Why “Just a Skip” Is Worth Taking Seriously
Here is the part owners underestimate. Every time that kneecap rides out of its groove, it grinds against the ridge of the femur. Over months and years, that abrasion wears the cartilage and accelerates osteoarthritis in a young joint. A dog with an untreated Grade II or III luxation is laying down arthritic change long before you would otherwise expect it — which is why a five-year-old can present with a knee that looks a decade older on X-ray.
There is also an important interaction with the other big knee problem: cruciate ligament disease. A knee that is poorly aligned and repeatedly luxating is mechanically unstable, and that instability puts abnormal load on the cruciate ligaments. Dogs with chronic patellar luxation are at increased risk of cruciate rupture, and when both go at once the surgical reconstruction is considerably more involved. Catching and correcting a problematic luxating patella early can spare the dog a second, worse injury down the line.
Management and Surgery, Realistically
For the dogs that do not need surgery — the mild, low-grade, comfortable ones — management is about protecting the joint.
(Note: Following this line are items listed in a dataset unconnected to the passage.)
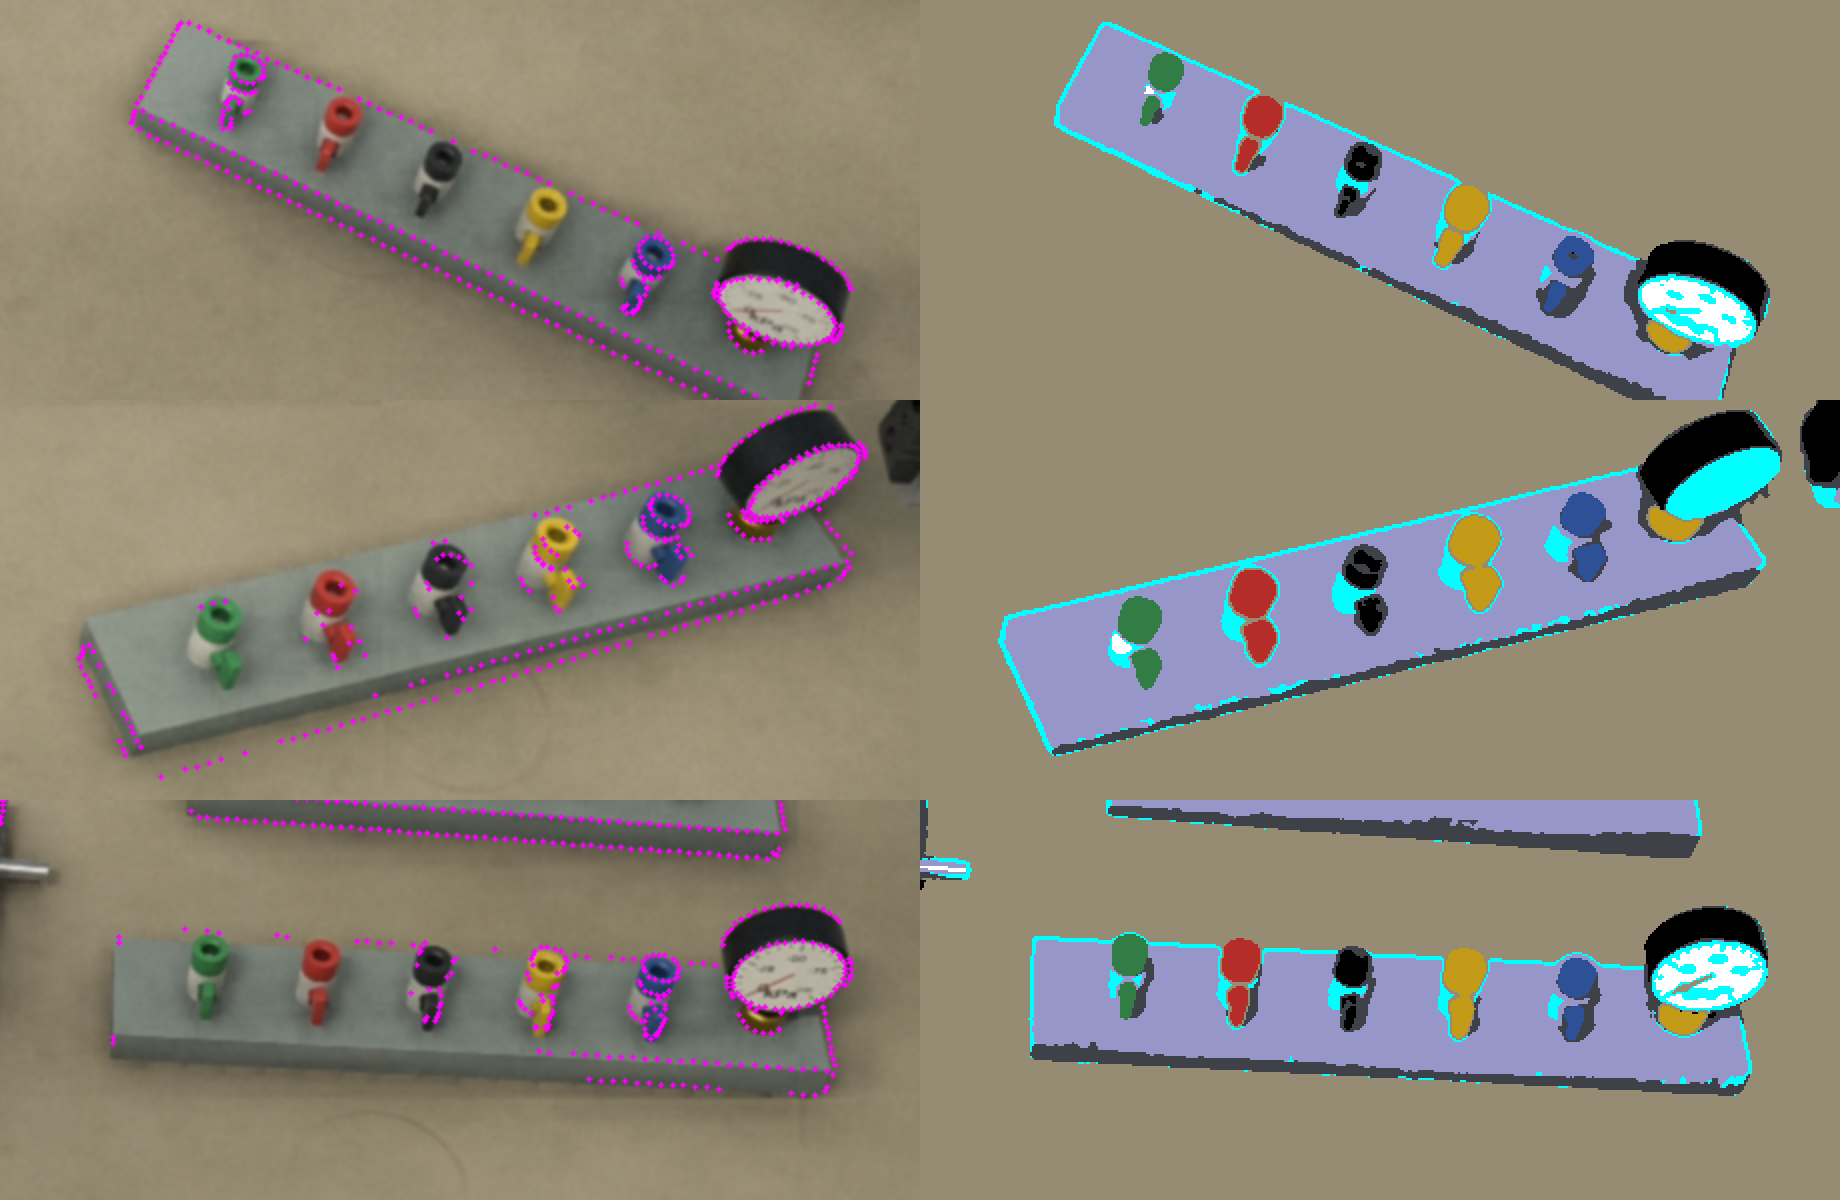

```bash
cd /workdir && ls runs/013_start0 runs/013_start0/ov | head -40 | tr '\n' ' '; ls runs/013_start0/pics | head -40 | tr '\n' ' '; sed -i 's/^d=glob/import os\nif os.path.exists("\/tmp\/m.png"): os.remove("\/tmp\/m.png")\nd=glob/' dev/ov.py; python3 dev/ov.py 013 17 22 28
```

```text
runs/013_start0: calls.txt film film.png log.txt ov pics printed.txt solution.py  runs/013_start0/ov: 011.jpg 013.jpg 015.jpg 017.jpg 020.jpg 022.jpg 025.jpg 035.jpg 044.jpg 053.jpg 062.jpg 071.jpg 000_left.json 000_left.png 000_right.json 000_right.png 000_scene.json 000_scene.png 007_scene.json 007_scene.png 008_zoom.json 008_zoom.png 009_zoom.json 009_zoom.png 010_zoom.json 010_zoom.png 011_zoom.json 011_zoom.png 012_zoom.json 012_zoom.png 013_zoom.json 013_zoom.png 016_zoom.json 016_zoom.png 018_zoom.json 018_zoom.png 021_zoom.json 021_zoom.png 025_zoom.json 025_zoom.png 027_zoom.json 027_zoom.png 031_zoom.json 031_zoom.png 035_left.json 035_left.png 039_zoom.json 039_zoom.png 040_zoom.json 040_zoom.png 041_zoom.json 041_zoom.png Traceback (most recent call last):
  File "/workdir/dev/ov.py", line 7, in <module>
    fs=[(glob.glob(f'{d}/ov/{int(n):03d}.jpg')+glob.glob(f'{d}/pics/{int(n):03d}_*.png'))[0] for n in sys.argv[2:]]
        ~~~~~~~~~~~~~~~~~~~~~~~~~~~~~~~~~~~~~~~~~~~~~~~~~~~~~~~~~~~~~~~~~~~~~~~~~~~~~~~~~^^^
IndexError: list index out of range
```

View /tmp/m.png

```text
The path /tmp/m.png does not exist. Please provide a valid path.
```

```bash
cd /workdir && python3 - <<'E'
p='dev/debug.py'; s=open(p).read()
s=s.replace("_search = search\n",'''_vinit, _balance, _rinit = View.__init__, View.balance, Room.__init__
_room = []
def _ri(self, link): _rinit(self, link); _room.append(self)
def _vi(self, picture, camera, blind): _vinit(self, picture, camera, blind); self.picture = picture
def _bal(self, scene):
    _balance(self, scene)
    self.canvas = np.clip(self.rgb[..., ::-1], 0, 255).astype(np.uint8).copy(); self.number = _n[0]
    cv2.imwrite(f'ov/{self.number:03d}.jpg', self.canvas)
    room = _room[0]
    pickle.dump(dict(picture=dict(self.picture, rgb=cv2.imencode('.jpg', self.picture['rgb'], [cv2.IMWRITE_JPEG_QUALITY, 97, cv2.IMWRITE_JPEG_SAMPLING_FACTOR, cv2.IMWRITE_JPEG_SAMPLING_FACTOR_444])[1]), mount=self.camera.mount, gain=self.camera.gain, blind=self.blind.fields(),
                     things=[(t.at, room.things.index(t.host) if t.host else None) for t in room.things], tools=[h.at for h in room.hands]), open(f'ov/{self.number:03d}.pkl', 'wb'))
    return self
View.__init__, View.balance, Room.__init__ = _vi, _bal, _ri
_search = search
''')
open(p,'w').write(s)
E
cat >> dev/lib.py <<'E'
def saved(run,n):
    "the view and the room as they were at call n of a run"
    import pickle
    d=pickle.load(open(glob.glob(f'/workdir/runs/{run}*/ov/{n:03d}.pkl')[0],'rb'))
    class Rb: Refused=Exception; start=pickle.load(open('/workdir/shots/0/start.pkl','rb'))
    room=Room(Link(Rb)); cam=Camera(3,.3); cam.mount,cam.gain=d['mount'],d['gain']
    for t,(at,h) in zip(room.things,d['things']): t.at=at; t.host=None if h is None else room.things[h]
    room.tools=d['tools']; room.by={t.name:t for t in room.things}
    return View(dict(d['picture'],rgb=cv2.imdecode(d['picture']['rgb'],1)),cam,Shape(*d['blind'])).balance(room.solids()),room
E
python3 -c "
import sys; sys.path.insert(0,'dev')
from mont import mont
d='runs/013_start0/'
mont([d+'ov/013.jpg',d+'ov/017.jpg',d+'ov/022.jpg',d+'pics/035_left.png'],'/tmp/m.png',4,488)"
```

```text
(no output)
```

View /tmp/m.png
Keep the dog lean, because every extra kilo loads a knee that is already working at a mechanical disadvantage; this is one of the clearest cases where careful weight management directly changes the outcome. Maintain good thigh muscle through sensible, consistent exercise, avoid the repetitive high-impact twisting that aggravates the knee, and monitor for any worsening of the skip.
When surgery is warranted, the aim is to fix the underlying mechanics rather than just tidy the soft tissue. Depending on what is wrong, a surgeon may deepen the groove so the patella sits more securely, move the bony attachment point of the patellar ligament to straighten the line of pull, and tighten or release the surrounding tissues. Done well, outcomes are good, and most dogs return to full, sound function.
The message I want to leave you with is simple: an intermittent skipping hindlimb is not a personality trait. Have your vet feel the knee. If it is a quiet Grade I, you can relax with a plan. If it is more than that, knowing now — while the cartilage is still healthy — is worth far more than discovering it later as advanced arthritis.